En réalité, nos dirigeants, jeunes ou moins jeunes, américanisés – quelquefois à leur insu – sont incapables de sortir du débat ethno-culturel imposé depuis un demi-siècle par la domination anglo-germanique de l’Occident. Ce qui réunit BHL, Emmanuel Macron, Bruno Retailleau et Jordan Bardella, c’est l’acceptation d’une prétendue supériorité occidentale, d’un suprémacisme ethno-culturel qui a fait accepter toutes les guerres américaines depuis la première invasion de l’Irak en 1991.

Dans le cadre d’un effacement des catégories traditionnelles du débat politique français, ce qui compte est moins l’épouvantail à gogos du Front/Rassemblement National que le fait que le débat franco-français ait été structuré depuis plus de quarante ans par la substitution de la question ethno-culturelle (racisme/antiracisme) aux questions civiques et sociales. Et c’est largement ce qui explique la quasi-unanimité, aujourd’hui, à accepter l’apartheid imposé aux Palestiniens, menacés de nettoyage ethnique et cibles d’un génocide.

Evidemment, on comprend bien l’intérêt qu’a eu la classe dirigeante des mondialistes à imposer le débat ethno-culturel pour garantir la division des catégories populaires, artificiellement divisées entre « Français de souche » et « immigrés », tandis qu’on interdisait, de fait, le débat sur les grandes questions socio-économiques.

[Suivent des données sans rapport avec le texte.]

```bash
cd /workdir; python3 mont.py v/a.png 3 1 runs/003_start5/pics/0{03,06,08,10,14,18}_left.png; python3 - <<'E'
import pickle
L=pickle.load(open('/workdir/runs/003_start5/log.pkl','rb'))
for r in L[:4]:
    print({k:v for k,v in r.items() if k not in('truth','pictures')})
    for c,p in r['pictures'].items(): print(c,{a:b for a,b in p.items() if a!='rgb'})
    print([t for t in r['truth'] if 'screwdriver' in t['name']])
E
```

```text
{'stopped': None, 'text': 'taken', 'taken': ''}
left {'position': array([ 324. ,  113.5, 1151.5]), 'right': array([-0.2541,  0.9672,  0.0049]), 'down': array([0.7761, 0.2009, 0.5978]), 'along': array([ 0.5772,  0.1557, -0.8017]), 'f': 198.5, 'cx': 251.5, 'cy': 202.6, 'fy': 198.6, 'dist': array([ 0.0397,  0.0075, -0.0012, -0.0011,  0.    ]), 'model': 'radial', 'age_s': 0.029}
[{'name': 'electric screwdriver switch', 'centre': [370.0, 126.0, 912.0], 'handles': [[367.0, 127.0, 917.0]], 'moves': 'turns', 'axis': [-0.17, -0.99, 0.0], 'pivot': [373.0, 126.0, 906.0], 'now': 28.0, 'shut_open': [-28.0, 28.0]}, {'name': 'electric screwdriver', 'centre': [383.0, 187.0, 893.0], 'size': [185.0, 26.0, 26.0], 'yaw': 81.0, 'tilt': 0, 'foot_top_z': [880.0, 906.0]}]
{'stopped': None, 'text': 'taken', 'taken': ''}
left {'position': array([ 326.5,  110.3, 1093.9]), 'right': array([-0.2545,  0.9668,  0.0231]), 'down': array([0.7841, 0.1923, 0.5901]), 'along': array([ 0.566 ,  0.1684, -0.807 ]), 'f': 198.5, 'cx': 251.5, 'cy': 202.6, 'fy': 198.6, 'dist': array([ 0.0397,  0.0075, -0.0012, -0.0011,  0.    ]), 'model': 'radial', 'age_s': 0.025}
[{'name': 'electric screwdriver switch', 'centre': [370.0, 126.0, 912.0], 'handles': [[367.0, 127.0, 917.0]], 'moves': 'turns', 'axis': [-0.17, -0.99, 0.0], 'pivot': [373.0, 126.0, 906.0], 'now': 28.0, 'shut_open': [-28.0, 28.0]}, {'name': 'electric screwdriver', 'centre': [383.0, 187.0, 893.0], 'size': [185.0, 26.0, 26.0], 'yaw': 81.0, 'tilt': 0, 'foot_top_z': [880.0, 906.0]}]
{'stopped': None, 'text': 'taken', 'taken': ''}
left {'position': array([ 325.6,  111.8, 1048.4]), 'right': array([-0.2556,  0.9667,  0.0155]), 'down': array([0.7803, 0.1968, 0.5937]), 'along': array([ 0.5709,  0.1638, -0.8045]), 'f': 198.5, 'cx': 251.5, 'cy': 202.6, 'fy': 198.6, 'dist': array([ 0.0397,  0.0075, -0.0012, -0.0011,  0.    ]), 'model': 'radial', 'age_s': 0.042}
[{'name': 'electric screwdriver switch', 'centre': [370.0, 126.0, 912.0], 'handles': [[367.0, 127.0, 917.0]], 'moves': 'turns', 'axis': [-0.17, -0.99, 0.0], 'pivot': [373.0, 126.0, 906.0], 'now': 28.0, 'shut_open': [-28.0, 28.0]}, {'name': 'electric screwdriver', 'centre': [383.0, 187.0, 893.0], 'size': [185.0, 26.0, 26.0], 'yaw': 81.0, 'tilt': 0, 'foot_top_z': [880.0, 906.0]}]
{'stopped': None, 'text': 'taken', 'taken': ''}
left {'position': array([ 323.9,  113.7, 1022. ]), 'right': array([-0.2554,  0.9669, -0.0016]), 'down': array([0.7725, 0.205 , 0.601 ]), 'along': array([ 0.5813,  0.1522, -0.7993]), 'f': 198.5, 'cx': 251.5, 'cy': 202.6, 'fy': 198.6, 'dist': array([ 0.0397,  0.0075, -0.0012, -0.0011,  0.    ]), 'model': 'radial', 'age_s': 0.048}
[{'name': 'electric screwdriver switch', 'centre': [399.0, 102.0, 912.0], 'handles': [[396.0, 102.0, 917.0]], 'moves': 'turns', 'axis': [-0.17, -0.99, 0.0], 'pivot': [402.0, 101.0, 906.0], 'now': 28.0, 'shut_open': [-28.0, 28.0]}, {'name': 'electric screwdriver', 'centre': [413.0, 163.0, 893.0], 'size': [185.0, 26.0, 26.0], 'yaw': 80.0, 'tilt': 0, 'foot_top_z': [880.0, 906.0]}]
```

Jordan Bardella et Marion Maréchal sont critiquables non parce qu’ils seraient coupables de l’antijudaïsme de Jean-Marie Le Pen mais parce qu’ils vont faire allégeance publiquement au suprémacisme occidental américano-centrés, dont les éléments les plus extrémistes en Israël ont profité, depuis les années 2000, pour imposer sionisme révisionniste et eschatologie du Troisième Temple. Bardella et Marion Maréchal sont d’autant moins pardonnables que ce suprémacisme américanocentré est actuellement en reflux – ce qui explique l’élection de Donald Trump, appuyée par ces deux tendances contradictoires que sont le populisme et l’évangélisme sioniste.

Au fond, Jordan Bardella et Marion Maréchal sont bien les héritiers de l’extrême-droite française, mais non pour les raisons invoquées: ils aiment les causes perdues! Ils vont faire allégeance au suprémacisme occidental au moment où il va devoir céder la place à un nouveau monde, polycentrique et fondé sur l’égalité des peuples.